La iglesia cristiana2 está profundamente dividida. Si quisiéramos exponer las disputas intestinas que agitan a todas las sociedades cristianas y las doctrinas contradictorias de las sectas que se rebelaron contra la madre Iglesia, haríamos una imagen lamentable. Sin embargo, las luchas y herejías tienen su razón de ser. De hecho, en cuanto a las doctrinas que no pertenecen al depósito de la revelación y que no han sido definidas, la lucha está permitida y se debe respetar la libertad del espíritu humano; en cuanto a la herejía, san Pablo nos dice que es necesaria para que la fe de los creyentes sea sólida e iluminada.
Pero por encima de todas las divisiones, hay una más grave, y que sobre todo debe llamar la atención, por su importancia y los hechos que la causaron: es la que existe entre la Iglesia Católica Oriental y la Iglesia Católica Romana.

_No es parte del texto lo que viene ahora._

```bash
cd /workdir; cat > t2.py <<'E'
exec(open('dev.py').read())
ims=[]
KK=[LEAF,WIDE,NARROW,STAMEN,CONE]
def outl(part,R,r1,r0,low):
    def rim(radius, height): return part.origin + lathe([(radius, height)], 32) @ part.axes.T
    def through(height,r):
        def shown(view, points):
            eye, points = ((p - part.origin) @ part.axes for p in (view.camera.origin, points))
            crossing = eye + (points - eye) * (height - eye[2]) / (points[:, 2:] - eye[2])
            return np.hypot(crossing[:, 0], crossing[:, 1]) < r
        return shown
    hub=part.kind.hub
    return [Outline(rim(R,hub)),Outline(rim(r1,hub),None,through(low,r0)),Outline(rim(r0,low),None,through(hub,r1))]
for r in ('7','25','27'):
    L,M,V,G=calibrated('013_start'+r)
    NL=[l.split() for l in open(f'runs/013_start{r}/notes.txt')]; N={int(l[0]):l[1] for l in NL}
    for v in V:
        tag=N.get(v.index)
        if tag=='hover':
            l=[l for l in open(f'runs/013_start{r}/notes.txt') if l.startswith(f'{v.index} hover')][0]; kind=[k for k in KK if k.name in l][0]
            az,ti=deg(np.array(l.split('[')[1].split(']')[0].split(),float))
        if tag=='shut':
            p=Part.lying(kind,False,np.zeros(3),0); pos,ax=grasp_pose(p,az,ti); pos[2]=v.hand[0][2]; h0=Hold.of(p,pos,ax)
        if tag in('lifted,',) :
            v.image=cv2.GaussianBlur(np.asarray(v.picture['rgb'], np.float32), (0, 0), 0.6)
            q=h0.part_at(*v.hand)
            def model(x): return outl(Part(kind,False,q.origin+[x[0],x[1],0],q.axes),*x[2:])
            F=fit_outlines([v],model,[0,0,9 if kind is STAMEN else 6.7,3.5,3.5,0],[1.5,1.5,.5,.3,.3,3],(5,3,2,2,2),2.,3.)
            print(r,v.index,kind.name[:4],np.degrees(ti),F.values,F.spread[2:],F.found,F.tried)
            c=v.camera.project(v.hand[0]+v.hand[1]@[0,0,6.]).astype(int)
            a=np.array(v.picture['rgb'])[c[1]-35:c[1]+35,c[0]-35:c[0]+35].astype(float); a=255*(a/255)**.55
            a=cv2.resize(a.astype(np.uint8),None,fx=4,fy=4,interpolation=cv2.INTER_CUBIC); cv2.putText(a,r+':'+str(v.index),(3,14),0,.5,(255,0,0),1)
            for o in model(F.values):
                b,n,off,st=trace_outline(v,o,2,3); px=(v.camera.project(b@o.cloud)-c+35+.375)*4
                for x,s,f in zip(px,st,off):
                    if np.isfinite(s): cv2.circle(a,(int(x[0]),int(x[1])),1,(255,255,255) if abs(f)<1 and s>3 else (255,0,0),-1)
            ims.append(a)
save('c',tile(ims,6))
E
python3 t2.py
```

Todo corazón verdaderamente cristiano debe entristecerse al ver esta división que ha persistido durante tantos siglos entre iglesias que tienen un origen apostólico; que tienen, aparte de una palabra, el mismo símbolo; que tienen los mismos sacramentos, el mismo sacerdocio, la misma moral, el mismo culto. A pesar de estos elementos de unión, la división ha sido, desde el siglo IX, un hecho consumado entre estas iglesias. ¿Quién es el responsable de este gran crimen religioso y social? Esta es una de las preguntas más serias que un teólogo puede abordar; no puede resolverlo sin demandar a una de estas iglesias, sin acusarla de haber despreciado la Palabra de Jesucristo, que hizo de la unidad una condición esencial para la existencia de su Iglesia. Obviamente, es solo por la inversión más extraña del sentido cristiano que la división podría haber sido provocada y perpetuada. Esto está acordado tanto en la iglesia oriental como en la romana. Por eso se acusan mutuamente de cisma, y no quieren aceptar, ante Dios y ante la sociedad, la responsabilidad de lo que ambos consideran un marchitamiento.
Uno de los dos tiene que ser culpable. Porque, aunque, en cada lado, pudiéramos señalar irregularidades, estos errores en detalle no explicarían la división. Las discusiones sobre puntos secundarios, arrugas causadas por la vanidad o la ambición, solo pueden conducir a luchas temporales. Para determinar una división fundamental y permanente, necesitamos una causa más radical y que toque la esencia misma de las cosas.
Por lo tanto, la pregunta que nos hemos hecho solo puede resolverse buscando esa causa poderosa y profunda que causó el cisma y que lo ha mantenido vivo hasta nuestros días. Al abordar esta cuestión, nos llamó la atención, en primer lugar, la diferencia que existe entre los reproches que las dos Iglesias orientales y romanas se dirigen entre sí. Este último afirma que la Iglesia Oriental se separó de ella para satisfacer rencores mezquinos, por interés, por ambición. Tales motivos podrían explicar filosóficamente solo luchas transitorias. La Iglesia oriental, por el contrario, da a la escisión un motivo radical y lógico; afirma que la Iglesia Romana la provocó al querer imponer, en nombre de Dios, a la Iglesia universal, un yugo ilegítimo, es decir, la soberanía papal, tan contrario a la constitución divina de la Iglesia como a las prescripciones de los concilios ecuménicos.
Si las acusaciones de la Iglesia Oriental son fundadas, se deduce que es la Iglesia Romana la culpable.
Para edificarnos sobre este punto, hemos investigado cuáles eran las relaciones de las dos iglesias antes de su separación. De hecho, es necesario establecer claramente la naturaleza de estas relaciones, para ver de qué lado vino la ruptura. Si es cierto que la Iglesia romana quiso imponer, en el siglo IX, a toda la Iglesia, un dominio desconocido en los siglos anteriores y, por lo tanto, ilegítimo, habrá que concluir que solo ella debe asumir la responsabilidad del cisma. Hicimos este estudio con calma y sin prejuicios, nos llevó a estas conclusiones:
El Obispo de Roma no poseía, durante los primeros ocho siglos, la autoridad del derecho divino que ha querido ejercer desde entonces.
Fueron las afirmaciones del Obispo de Roma sobre la soberanía del derecho divino sobre toda la Iglesia las que fueron la verdadera causa de la división.
Presentaremos la evidencia que respalda estas conclusiones. Pero antes de presentarlos, creemos útil cuestionar las Sagradas Escrituras y examinar si las afirmaciones del Obispo de Roma sobre la soberanía universal de la Iglesia tienen, como él afirma, su fundamento en la Palabra de Dios.
2. hay que decirlo: la comunidad cristiana.